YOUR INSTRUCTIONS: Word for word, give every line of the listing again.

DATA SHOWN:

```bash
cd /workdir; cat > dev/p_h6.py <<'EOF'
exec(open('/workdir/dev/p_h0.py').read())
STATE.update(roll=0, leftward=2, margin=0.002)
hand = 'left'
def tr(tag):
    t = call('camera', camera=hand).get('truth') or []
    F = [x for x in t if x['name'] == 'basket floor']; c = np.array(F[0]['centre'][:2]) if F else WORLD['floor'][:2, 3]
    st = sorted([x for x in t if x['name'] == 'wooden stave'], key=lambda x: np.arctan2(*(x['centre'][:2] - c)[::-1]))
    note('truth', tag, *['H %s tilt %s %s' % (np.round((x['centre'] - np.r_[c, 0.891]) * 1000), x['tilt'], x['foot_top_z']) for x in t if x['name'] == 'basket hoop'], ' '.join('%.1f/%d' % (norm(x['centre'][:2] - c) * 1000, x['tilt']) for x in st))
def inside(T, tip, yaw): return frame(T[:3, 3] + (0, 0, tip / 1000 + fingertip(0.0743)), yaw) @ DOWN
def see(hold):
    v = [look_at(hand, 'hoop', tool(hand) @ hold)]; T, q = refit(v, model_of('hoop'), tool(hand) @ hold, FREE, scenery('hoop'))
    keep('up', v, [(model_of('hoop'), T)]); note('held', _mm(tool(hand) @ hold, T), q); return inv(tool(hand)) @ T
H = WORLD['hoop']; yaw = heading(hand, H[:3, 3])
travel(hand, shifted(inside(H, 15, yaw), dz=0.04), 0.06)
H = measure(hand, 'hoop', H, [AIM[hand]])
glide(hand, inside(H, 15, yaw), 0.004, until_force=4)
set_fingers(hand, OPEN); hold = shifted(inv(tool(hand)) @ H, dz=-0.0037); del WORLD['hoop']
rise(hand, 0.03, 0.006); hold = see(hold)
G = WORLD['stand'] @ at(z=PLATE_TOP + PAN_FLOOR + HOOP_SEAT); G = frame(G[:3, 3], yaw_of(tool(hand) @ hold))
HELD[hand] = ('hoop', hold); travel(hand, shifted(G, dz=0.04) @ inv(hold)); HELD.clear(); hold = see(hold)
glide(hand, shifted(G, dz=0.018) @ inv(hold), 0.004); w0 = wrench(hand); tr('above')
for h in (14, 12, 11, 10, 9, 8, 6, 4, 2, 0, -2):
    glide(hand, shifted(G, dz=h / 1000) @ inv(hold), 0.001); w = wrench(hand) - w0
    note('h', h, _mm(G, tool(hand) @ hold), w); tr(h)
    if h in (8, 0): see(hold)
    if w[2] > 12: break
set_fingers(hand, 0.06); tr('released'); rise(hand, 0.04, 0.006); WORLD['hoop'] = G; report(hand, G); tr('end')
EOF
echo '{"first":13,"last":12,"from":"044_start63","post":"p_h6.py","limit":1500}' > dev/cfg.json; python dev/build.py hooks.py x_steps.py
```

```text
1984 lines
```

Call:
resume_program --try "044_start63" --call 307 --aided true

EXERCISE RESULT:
```bash
cd /workdir; cat > dev/p_h6.py <<'EOF'
exec(open('/workdir/dev/p_h0.py').read())
STATE.update(roll=0, leftward=2, margin=0.002)
hand = 'left'
def tr(tag):
    t = call('camera', camera=hand).get('truth') or []
    F = [x for x in t if x['name'] == 'basket floor']; c = np.array(F[0]['centre'][:2]) if F else WORLD['floor'][:2, 3]
    st = sorted([x for x in t if x['name'] == 'wooden stave'], key=lambda x: np.arctan2(*(x['centre'][:2] - c)[::-1]))
    note('truth', tag, *['H %s tilt %s %s' % (np.round((x['centre'] - np.r_[c, 0.891]) * 1000), x['tilt'], x['foot_top_z']) for x in t if x['name'] == 'basket hoop'], ' '.join('%.1f/%d' % (norm(x['centre'][:2] - c) * 1000, x['tilt']) for x in st))
def inside(T, tip, yaw): return frame(T[:3, 3] + (0, 0, tip / 1000 + fingertip(0.0743)), yaw) @ DOWN
def see(hold):
    v = [look_at(hand, 'hoop', tool(hand) @ hold)]; T, q = refit(v, model_of('hoop'), tool(hand) @ hold, FREE, scenery('hoop'))
    keep('up', v, [(model_of('hoop'), T)]); note('held', _mm(tool(hand) @ hold, T), q); return inv(tool(hand)) @ T
H = WORLD['hoop']; yaw = heading(hand, H[:3, 3])
travel(hand, shifted(inside(H, 15, yaw), dz=0.04), 0.06)
H = measure(hand, 'hoop', H, [AIM[hand]])
glide(hand, inside(H, 15, yaw), 0.004, until_force=4)
set_fingers(hand, OPEN); hold = shifted(inv(tool(hand)) @ H, dz=-0.0037); del WORLD['hoop']
rise(hand, 0.03, 0.006); hold = see(hold)
G = WORLD['stand'] @ at(z=PLATE_TOP + PAN_FLOOR + HOOP_SEAT); G = frame(G[:3, 3], yaw_of(tool(hand) @ hold))
HELD[hand] = ('hoop', hold); travel(hand, shifted(G, dz=0.04) @ inv(hold)); HELD.clear(); hold = see(hold)
glide(hand, shifted(G, dz=0.018) @ inv(hold), 0.004); w0 = wrench(hand); tr('above')
for h in (14, 12, 11, 10, 9, 8, 6, 4, 2, 0, -2):
    glide(hand, shifted(G, dz=h / 1000) @ inv(hold), 0.001); w = wrench(hand) - w0
    note('h', h, _mm(G, tool(hand) @ hold), w); tr(h)
    if h in (8, 0): see(hold)
    if w[2] > 12: break
set_fingers(hand, 0.06); tr('released'); rise(hand, 0.04, 0.006); WORLD['hoop'] = G; report(hand, G); tr('end')
EOF
echo '{"first":13,"last":12,"from":"044_start63","post":"p_h6.py","limit":1500}' > dev/cfg.json; python dev/build.py hooks.py x_steps.py
```

```text
1984 lines
```

Call:
resume_program --try "044_start63" --call 307 --aided true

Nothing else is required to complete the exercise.